De acordo com dados do Tribunal Superior Eleitoral (TSE) analisados por O TEMPO, 2.949 postulantes aos cargos de prefeito, vice-prefeito ou vereador trocaram os cadastros de branco para pardo ou preto (41% das alterações), enquanto 2.465 fizeram o caminho oposto (34%).

Outros 1.619 foram de pardo para preto ou vice-versa (6%). Essa transição não tem nenhum efeito prático em relação à nova regra de cotas, pois a soma desses dois grupos representa o total da população negra, na definição dos órgãos oficiais.

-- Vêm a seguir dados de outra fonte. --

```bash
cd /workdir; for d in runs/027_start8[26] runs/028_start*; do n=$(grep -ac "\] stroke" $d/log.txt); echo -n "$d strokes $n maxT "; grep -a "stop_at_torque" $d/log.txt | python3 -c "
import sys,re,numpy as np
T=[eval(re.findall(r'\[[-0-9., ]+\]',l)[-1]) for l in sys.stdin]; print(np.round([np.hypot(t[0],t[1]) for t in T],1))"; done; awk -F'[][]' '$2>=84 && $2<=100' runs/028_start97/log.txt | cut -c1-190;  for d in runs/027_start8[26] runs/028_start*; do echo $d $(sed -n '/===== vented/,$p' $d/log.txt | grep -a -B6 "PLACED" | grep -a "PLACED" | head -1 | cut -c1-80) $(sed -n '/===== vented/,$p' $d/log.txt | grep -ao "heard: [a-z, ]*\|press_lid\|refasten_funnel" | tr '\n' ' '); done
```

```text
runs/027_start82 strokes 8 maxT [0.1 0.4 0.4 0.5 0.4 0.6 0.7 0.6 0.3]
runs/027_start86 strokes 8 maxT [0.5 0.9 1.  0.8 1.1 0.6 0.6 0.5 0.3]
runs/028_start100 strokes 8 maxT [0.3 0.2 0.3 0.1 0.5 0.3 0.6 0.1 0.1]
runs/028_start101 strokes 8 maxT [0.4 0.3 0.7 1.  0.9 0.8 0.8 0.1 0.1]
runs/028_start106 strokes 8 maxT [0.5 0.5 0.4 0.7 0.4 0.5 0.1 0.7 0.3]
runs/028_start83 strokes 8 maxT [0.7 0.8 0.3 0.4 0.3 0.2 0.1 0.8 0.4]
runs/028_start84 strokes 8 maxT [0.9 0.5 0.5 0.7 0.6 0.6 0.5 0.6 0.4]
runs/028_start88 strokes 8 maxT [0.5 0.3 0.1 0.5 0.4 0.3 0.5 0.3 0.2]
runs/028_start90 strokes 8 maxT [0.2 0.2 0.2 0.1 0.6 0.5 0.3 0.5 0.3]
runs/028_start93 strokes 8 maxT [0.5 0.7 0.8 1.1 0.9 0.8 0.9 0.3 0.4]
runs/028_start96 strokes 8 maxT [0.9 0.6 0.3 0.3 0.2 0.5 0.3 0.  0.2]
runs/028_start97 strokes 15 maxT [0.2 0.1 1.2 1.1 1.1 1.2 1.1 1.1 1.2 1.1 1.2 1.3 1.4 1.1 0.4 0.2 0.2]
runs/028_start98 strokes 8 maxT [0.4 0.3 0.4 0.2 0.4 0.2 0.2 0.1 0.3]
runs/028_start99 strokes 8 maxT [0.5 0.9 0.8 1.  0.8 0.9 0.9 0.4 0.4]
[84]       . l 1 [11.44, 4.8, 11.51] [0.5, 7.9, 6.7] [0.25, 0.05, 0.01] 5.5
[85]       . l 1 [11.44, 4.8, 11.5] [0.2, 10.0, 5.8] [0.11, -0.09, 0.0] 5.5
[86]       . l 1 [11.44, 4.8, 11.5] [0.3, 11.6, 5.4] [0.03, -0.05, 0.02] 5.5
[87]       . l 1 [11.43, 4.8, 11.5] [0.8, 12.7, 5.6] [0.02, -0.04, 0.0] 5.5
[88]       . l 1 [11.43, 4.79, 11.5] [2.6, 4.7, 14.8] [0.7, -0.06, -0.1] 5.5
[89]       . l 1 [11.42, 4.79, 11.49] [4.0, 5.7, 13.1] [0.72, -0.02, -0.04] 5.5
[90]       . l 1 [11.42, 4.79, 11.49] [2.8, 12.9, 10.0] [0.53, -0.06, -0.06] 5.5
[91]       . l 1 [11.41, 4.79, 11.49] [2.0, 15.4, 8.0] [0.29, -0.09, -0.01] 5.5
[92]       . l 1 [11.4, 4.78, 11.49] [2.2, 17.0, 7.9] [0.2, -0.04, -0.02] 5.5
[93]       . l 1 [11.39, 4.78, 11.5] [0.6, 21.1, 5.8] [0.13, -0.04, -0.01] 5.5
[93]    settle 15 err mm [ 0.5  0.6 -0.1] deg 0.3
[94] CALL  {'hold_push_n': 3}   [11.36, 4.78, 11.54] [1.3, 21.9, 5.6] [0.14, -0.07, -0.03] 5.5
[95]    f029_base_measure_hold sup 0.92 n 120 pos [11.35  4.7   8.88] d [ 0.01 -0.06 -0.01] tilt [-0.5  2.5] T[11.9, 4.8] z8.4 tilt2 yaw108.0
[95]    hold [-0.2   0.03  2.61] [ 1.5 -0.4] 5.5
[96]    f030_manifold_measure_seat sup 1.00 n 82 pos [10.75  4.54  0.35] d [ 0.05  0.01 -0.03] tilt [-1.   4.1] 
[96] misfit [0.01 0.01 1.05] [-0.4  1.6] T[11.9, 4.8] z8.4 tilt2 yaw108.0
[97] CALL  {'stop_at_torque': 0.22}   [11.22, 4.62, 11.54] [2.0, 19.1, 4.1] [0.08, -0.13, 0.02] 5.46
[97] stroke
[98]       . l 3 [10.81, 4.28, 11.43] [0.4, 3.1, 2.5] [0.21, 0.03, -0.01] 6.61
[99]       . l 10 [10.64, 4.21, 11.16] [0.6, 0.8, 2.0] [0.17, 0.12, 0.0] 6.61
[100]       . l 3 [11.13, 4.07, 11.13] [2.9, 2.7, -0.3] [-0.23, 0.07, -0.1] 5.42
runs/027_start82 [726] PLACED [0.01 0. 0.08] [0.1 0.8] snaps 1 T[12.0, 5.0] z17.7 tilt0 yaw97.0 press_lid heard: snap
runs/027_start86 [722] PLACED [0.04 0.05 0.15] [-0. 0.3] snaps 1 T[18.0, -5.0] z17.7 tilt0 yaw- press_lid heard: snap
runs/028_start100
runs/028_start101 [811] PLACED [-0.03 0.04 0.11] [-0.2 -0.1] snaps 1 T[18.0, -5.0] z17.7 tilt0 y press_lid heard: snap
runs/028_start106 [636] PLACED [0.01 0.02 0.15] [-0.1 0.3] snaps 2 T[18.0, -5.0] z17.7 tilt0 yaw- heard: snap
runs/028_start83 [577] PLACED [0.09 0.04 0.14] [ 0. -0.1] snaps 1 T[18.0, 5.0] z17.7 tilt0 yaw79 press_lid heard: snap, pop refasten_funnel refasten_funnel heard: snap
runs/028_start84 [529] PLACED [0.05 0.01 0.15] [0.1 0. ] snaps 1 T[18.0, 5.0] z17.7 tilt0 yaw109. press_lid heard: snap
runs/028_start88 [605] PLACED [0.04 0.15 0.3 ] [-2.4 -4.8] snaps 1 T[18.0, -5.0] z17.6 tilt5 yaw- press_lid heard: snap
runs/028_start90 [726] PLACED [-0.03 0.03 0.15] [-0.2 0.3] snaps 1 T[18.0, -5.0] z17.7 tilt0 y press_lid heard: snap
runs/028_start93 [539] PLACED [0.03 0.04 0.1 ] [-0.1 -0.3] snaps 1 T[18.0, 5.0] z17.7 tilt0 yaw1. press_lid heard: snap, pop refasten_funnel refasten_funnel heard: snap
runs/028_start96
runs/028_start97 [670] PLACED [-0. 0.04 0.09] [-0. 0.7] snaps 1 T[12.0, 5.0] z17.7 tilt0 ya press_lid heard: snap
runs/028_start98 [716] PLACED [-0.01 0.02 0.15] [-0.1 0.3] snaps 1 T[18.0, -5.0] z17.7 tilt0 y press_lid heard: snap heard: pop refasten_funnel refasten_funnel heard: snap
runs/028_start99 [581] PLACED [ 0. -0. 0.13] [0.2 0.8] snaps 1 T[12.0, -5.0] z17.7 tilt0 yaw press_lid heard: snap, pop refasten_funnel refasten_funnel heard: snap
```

A novidade neste ano é a distribuição proporcional do fundo eleitoral e do tempo de propaganda entre os grupos raciais dentro de cada legenda. Nas siglas com uma eventual competição maior entre os candidatos negros, portanto, os concorrentes declarados brancos também poderiam ser beneficiados.

 

 

Na avaliação do cientista político Cristiano Rodrigues, da Universidade Federal de Minas Gerais (UFMG), as hipóteses são diversas e incluem a possibilidade de fraudes. Segundo ele, porém, os dados indicam que correções, erros e preenchimento dos registros por terceiros pesaram muito mais do que possíveis tentativas de burlar a norma. O crescente debate público sobre racismo e representatividade, bem como as reações negacionistas ao tema, também podem ter infuenciado.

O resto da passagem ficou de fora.